Komenda Powiatowa Policji w Sandomierzu nie chce prowadzić postępowania związanego z potrąceniem przez starostę Marcina Piwnika dwóch mężczyzn na przejściu dla pieszych. – W związku z tym szef miejscowej jednostki wystąpił do Komendanta Wojewódzkiego Policji o przekazanie tej sprawy innej komendzie – informuje Damian Janus z Komendy Wojewódzkiej Policji W Kielcach.
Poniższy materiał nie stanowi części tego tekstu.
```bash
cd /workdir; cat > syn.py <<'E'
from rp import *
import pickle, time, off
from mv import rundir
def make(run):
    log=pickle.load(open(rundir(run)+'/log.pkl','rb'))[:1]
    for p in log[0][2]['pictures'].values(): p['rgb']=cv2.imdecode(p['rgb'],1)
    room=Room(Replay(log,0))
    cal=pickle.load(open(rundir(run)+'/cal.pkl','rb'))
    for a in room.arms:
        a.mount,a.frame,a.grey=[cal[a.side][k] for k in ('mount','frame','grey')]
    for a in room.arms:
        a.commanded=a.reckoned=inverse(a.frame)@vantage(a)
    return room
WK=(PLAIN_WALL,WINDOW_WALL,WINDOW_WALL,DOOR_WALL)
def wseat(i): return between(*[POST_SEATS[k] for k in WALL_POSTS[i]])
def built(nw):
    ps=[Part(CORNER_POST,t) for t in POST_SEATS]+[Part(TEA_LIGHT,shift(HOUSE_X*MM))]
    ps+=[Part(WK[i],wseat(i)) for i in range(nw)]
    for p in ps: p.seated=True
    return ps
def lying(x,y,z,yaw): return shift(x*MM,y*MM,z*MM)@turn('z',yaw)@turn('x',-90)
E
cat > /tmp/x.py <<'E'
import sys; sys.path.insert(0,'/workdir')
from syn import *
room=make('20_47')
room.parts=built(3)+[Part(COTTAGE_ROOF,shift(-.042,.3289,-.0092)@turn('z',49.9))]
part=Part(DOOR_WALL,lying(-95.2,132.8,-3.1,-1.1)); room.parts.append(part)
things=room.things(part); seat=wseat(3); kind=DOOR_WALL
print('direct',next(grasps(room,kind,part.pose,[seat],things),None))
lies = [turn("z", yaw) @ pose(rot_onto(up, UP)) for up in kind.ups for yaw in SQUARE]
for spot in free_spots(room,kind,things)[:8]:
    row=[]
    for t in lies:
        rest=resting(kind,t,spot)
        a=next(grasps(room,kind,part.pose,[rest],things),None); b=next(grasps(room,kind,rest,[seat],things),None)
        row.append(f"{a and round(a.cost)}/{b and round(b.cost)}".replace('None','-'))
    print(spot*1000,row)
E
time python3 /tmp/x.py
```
Jak tłumaczy, chodzi o zachowanie transparentności. W tej sprawie nikt nie ma postawionych zarzutów. Decyzja komendanta o tym, kto wyjaśni przebieg zdarzenia powinna zapaść w najbliższym czasie.
Do zdarzenia doszło w ostatnią sobotę, przed godziną 18:00. W rejonie przejścia dla pieszych, 38-letni kierowca potrącił dwie osoby, które zostały zabrane do szpitala. Z ustaleń śledczych wynika, że kierowca pojazdu był trzeźwy. Nie był także pod wpływem narkotyków.
Kwestią sporną jest to, czy jeden z pokrzywdzonych poddał się badaniu alkomatem czy nie. Funkcjonariusze twierdzą, że odmówił on podejścia do kontroli stanu trzeźwości. Poszkodowany mężczyzna, który skontaktował się z naszą redakcją mówi z kolei, że 4-krotnie próbował „dmuchnąć” do urządzenia, jednak ze względu na stan zdrowia ta czynność nie powiodła się. Po komentarzu policjantów, mężczyzna odmówił dalszych czynności i zaproponował badanie krwi. Do tego jednak nie doszło. Jak wynika z ustaleń, drugi pokrzywdzony był trzeźwy.
W poniedziałek starosta sandomierski tłumaczył Radiu Kielce, że nie wie jak do doszło do wypadku i w jego opinii, przyczyną była chwila nieuwagi.